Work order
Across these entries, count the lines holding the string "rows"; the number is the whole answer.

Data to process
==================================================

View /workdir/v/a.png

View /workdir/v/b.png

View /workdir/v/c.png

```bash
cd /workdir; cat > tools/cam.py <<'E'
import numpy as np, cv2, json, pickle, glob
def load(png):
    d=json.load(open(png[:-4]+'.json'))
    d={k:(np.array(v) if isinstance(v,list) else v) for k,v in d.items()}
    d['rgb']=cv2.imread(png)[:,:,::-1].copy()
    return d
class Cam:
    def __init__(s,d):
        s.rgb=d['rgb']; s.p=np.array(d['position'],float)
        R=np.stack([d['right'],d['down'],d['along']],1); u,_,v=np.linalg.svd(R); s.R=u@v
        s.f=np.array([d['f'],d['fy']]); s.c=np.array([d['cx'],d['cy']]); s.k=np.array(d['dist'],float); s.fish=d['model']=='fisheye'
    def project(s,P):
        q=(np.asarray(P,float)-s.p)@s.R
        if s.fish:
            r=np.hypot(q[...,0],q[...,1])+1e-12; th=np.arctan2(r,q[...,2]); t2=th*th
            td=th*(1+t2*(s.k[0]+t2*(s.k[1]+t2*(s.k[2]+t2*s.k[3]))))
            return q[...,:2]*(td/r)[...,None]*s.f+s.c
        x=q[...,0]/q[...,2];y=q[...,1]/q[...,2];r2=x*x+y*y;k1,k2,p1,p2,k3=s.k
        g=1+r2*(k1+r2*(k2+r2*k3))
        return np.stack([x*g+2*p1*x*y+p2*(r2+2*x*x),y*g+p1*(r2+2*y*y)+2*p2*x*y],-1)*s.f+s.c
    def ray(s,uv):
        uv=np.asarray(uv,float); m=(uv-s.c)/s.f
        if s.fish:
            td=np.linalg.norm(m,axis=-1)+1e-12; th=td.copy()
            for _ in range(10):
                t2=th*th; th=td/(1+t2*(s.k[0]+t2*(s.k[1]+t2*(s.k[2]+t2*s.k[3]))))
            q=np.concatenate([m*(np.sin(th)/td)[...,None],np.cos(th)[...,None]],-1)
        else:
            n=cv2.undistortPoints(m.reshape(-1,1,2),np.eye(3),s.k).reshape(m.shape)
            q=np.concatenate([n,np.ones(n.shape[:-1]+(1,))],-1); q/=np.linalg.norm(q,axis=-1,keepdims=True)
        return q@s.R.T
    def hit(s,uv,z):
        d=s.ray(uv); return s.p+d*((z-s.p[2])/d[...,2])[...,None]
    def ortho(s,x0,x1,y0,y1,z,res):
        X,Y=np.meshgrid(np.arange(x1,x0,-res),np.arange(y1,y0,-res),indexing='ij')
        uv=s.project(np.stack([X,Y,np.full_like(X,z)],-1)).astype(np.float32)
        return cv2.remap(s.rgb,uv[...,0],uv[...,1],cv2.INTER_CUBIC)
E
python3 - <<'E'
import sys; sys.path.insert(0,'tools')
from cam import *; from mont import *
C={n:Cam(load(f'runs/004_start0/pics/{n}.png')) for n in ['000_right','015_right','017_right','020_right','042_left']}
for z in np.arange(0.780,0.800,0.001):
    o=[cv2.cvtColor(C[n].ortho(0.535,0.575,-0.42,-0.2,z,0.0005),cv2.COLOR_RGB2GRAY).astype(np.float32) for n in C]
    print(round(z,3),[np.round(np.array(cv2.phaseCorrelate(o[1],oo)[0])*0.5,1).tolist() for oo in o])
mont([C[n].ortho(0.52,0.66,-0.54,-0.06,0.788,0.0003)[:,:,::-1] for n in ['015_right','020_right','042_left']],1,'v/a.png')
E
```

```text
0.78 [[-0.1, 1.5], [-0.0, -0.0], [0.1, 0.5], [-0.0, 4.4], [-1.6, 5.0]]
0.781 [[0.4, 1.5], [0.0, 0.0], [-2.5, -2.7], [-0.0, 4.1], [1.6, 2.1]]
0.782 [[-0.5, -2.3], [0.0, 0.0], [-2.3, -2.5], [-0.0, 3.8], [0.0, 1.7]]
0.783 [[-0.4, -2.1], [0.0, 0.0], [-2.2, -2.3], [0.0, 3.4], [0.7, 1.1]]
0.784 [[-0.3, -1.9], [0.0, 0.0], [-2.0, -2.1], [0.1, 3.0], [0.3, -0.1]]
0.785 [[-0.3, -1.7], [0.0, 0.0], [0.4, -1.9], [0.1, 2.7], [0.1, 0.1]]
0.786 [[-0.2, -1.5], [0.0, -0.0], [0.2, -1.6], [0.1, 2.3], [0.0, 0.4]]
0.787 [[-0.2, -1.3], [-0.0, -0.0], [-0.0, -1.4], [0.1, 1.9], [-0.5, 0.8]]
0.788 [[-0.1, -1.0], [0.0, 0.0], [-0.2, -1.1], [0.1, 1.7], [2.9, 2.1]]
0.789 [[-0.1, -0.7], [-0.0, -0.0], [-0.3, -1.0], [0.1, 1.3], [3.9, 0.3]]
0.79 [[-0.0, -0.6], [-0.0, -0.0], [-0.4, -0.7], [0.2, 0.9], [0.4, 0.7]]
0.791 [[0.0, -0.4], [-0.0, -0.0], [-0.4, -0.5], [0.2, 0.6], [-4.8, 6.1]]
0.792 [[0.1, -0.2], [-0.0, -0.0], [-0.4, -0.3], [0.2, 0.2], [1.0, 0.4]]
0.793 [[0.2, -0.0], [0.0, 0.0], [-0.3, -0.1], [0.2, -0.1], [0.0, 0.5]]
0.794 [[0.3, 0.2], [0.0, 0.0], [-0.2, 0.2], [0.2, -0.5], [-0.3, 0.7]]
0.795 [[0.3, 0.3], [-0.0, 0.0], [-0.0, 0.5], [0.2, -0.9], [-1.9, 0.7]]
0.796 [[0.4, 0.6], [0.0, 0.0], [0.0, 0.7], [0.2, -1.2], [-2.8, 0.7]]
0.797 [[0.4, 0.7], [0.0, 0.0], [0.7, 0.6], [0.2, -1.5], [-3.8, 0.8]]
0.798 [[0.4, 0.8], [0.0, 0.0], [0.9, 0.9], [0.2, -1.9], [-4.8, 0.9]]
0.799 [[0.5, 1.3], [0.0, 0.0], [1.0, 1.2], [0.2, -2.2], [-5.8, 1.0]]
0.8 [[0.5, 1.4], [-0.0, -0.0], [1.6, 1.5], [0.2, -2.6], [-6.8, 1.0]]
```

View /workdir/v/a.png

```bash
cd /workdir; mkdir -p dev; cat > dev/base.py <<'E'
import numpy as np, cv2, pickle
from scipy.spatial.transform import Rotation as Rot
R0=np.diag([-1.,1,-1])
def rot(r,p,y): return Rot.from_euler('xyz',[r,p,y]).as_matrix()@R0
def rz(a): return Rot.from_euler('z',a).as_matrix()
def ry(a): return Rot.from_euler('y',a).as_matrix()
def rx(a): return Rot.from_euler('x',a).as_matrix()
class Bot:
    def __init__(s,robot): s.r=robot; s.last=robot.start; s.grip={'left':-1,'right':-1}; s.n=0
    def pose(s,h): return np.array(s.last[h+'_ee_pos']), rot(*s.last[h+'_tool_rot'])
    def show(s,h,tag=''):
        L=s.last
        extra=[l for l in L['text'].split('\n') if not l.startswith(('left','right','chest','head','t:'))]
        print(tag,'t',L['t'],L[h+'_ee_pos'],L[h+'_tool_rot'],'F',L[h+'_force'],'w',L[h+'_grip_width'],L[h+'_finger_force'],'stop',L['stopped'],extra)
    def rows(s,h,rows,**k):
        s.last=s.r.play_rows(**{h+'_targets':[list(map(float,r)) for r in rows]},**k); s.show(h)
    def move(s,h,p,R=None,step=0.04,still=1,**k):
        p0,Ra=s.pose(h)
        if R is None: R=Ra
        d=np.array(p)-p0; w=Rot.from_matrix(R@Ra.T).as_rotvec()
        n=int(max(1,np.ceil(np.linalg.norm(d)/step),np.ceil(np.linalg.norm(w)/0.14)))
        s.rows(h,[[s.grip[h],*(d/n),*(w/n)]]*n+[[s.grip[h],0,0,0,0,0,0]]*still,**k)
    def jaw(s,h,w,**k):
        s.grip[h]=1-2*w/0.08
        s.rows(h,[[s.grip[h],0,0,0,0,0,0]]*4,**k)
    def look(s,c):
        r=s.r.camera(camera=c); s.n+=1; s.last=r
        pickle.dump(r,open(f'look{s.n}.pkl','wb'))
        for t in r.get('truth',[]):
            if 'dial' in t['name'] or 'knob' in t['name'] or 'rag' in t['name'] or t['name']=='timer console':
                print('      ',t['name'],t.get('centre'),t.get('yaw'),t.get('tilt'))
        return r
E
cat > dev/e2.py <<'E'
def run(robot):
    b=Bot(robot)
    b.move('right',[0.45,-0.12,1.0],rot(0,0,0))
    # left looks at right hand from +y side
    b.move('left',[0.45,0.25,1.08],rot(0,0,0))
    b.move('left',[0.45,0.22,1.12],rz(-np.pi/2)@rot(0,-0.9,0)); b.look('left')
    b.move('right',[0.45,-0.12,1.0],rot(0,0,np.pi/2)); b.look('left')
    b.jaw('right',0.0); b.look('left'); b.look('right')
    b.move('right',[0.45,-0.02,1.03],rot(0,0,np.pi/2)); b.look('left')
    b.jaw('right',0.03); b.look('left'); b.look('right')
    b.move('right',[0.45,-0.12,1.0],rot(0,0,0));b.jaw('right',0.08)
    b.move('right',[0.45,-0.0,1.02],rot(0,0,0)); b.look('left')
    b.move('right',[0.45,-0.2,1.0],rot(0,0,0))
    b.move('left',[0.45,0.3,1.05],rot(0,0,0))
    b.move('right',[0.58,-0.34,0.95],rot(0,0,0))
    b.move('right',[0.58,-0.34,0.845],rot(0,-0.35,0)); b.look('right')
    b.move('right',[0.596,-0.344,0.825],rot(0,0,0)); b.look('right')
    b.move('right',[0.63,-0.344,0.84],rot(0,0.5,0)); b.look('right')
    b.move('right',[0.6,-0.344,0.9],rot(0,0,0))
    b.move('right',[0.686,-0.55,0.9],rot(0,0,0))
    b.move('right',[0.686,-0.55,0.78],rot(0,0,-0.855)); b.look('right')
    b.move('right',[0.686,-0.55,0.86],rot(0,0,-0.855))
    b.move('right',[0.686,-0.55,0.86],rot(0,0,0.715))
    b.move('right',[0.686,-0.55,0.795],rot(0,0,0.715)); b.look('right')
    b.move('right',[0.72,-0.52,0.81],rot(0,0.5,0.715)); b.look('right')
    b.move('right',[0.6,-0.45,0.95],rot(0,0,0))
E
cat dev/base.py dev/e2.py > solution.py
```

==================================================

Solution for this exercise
4